Thursday, June 01, 2006

J'ai rencontré ma Promotrice
Elle s'appelle Kiki, bien que je doute qu'il s'agisse de son vrai nom.
D'une voix aux intonations théâtrale, elle me demande d'emblée: "Aimes-tu l'opéra?" Un peu déconcertée, je réponds par l'affirmative. "Que le monde est bien fait! Moi aussi, j'adore l'opéra", me répond-elle, prenant la pose d'une cantatrice et commençant à chanter. Son agenda, j'allais le découvrir plus tard, ne mentionne que les dates de prochains opéras joués à Londres.
Elle jette un coup d'oeil à mon projet et à mes premiers articles. Elle hésite, fait la moue, puis me déclame en une seule tirade: "Il faut que tu les rendes plus fort. N'aies pas peur de dire ce que tu veux dire.

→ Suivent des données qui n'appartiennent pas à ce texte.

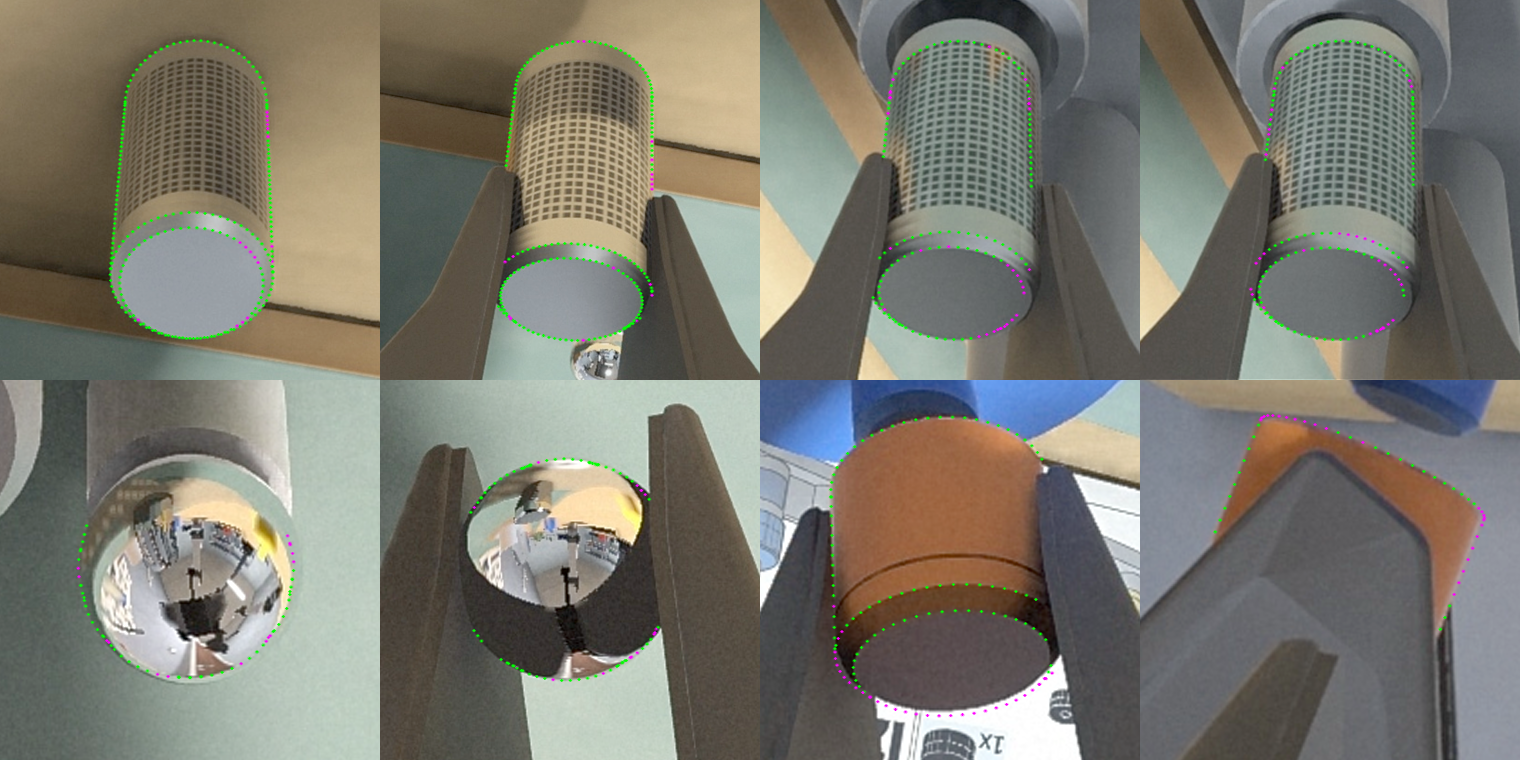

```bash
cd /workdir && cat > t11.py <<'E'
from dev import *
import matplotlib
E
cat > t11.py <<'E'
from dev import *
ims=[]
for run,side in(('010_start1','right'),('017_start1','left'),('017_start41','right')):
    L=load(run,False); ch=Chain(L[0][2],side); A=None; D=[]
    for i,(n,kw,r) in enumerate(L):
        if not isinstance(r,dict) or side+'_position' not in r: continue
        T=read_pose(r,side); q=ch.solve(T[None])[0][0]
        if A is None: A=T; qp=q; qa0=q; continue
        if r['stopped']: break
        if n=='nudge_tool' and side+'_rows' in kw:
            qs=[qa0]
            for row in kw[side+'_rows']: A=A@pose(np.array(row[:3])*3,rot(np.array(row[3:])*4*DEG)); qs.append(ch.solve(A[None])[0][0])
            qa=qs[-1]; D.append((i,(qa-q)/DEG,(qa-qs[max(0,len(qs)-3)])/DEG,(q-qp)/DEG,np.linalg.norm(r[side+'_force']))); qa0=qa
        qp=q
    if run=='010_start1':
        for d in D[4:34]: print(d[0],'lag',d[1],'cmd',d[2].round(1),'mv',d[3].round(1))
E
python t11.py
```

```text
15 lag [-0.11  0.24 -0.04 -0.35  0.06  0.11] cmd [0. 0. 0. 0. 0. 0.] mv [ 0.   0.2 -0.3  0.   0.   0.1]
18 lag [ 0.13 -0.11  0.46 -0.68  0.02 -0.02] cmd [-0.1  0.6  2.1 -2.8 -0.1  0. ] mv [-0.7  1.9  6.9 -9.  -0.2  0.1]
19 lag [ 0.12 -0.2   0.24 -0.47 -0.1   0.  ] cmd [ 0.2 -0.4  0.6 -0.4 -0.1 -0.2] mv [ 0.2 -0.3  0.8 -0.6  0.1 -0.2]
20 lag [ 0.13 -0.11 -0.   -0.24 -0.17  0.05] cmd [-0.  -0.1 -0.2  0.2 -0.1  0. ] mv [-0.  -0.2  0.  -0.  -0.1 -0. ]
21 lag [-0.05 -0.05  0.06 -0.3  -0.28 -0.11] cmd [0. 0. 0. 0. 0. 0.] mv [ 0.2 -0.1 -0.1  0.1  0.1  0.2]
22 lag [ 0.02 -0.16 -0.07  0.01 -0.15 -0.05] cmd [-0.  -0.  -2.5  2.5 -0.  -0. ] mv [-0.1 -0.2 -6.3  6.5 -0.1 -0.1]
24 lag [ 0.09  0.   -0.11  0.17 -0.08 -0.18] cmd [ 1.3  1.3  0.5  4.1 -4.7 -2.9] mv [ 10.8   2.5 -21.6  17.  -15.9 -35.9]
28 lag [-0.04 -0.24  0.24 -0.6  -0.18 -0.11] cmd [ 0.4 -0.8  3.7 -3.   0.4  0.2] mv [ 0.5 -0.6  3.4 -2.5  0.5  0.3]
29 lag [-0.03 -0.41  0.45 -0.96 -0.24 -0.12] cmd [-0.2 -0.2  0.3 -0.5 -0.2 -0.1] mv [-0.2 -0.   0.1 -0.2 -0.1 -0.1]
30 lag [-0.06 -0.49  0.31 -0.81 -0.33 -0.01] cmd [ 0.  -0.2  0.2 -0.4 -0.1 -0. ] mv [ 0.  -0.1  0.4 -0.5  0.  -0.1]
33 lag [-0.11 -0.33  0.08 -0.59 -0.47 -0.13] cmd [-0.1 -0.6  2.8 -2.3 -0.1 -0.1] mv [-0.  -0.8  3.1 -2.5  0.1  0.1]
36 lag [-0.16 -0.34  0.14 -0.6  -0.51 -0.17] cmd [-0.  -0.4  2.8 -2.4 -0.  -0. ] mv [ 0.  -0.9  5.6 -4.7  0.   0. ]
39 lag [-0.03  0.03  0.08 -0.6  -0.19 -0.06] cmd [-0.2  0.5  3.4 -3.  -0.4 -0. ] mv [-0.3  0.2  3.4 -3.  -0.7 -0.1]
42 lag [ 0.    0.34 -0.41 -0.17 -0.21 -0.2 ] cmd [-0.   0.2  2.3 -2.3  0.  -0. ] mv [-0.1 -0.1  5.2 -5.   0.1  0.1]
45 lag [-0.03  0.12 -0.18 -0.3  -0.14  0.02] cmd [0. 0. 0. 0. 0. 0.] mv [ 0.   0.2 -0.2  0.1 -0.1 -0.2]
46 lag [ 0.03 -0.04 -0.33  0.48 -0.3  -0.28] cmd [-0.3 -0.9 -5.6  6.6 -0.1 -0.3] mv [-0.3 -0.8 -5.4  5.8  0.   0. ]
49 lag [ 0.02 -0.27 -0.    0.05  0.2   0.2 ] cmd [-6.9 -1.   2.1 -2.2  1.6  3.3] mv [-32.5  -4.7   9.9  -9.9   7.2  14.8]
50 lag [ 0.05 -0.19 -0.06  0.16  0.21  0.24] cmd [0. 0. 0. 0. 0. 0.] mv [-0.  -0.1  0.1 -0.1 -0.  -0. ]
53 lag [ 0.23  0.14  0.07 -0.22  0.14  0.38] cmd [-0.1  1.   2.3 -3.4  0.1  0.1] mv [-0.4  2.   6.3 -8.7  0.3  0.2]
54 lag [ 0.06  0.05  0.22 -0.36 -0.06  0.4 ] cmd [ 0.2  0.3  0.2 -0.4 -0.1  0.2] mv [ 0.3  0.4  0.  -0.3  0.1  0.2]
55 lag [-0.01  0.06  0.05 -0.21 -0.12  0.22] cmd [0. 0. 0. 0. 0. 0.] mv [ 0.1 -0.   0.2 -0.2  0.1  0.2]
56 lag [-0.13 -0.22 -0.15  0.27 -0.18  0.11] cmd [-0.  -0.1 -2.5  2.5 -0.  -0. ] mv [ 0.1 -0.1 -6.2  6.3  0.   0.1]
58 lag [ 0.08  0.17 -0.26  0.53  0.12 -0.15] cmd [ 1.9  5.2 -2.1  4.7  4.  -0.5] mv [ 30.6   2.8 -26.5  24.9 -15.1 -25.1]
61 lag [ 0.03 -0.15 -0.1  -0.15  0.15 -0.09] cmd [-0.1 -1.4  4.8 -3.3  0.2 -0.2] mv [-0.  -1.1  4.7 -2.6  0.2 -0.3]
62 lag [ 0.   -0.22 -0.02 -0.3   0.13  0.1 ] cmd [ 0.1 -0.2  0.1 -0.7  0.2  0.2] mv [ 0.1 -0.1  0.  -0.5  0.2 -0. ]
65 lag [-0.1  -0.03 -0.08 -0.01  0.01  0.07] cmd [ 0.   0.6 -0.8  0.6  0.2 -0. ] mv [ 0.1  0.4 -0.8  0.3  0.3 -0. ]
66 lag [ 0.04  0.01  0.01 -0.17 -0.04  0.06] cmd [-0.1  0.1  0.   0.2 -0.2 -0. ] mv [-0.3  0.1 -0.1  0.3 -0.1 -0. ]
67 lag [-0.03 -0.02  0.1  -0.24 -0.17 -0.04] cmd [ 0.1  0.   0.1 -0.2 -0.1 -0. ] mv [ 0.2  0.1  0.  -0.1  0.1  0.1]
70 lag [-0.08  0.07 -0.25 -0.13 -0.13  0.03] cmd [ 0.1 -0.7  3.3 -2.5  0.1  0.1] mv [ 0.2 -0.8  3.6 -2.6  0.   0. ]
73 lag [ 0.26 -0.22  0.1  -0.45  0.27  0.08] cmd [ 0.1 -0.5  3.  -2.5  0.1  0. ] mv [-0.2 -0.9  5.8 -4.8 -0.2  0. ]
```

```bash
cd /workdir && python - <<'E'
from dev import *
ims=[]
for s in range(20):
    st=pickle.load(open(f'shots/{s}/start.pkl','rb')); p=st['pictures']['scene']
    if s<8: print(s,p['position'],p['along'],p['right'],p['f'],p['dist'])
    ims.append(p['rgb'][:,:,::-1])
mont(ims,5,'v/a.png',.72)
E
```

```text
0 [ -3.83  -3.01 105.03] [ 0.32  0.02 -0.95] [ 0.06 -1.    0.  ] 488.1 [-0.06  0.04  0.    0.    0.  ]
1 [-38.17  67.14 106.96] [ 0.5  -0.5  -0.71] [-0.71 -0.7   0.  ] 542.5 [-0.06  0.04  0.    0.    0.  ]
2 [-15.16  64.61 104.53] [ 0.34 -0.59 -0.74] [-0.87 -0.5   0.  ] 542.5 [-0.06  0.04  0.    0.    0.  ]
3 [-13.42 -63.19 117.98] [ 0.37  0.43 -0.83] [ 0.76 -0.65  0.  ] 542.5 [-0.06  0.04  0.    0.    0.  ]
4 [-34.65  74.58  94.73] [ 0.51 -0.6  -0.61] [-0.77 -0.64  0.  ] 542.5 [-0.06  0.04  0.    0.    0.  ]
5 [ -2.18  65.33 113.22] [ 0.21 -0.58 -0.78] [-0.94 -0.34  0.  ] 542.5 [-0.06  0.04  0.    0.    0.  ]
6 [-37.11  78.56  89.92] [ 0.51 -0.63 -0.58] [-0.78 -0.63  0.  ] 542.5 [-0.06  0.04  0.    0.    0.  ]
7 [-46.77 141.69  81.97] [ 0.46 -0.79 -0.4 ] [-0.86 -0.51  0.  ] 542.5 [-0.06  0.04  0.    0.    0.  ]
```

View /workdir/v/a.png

Sois franche. Sois désagréable. Sois méchante. Je veux que le lecteur se sente proche des gens que tu décris. Je veux qu'ils aient le goût du sang dans leur bouche."
L'article parle des peurs que cause l'immigration. L'immigration, Kiki connait bien, ses parents Italiens ont immigré à Philadephie, où elle est née. Et ses grands-parents italiens, restés au pays, la prévenaient: "Ils me disaient de faire attention aux gypsies. Ils me disaient que si je sortais seule le soir ils allaient m'attraper et me vendre." Mais Kiki ne voyait pas de quoi ses grands-parents voulaient parler, puisque des gypsies, elle n'en voyait pas beaucoup à Philadelphie.
Elle me demande ce que je souhaite faire plus tard. Quand je lui répond, journaliste européenne, elle s'arrête dans son mouvement, me dévisage et s'exclame: "Quelle ambition!", prenant à témoin les étudiants travaillant dans la pièce où nous parlons. Elle survole mon projet et arrête de rire en me disant: "Et ça, c'est un sujet difficile". Elle se jette en arrière sur son siège, roule les yeux et déclare, levant les bras aux ciel, "moi, je n'ai jamais eu beaucoup d'ambition".
Sa carrière, elle l'a commencée à New York, où elle était actrice. Terrible compagnie de théâtre, mais trépidantes aventures. Elle voulait juste vivre sa vie de la façon la plus glamour qu'elle puisse trouver. Puis un soir, lors d'une fête fort arrosée, un homme lui a demandé: "Peux-tu écrire de la façon dont tu parles?" "Bien sûr, bien sûr", me mime-t-elle en faisant le geste de porter une cigarette à sa bouche. Le lendemain, elle était journaliste.
Cela me semblait un peu bizarre, d'être assise là, ayant quarante années de moins qu'elle, et de la sentir plus jeune que moi.
A propos, Eliane, Sophie et Strepy, je vous conseille de regarder vos boites aux lettres attentivement pour l'arrivee de vos cadeaux kitschs

4 comments:

Anonymous said...

à Londres, on rencontre toutes sortes de gens... il y en aurait même des normaux, si on cherche bien.. Bref, j'attends tes prochains commentaires sur KIKI.

Anonymous said...

I know Kiki! She's a funny person.Well, she's different, but I like her ;))

Anonymous said...

'lut biboule,

U are simply the funniest. Me suis bien marrée en lisant toute ta 1ere page. 1 conseil : l obsession complique le regime.
Vu que je suis rentree tôt en Belgique, ca me donne envie de te rendre visite SI ca t arrange. Mais les we de juin je suis une petite formation donc il reste les semaines. Je dois trouver du boulot aussi. Bonne m, t as pas dit ton sujet de memoire? Gros kiss, Diane M

Anonymous said...

COOL pour le Kdo!!! J'attends avec impatience! un peu de gaieté pendant ces exams qui commencent mardi pour moi!!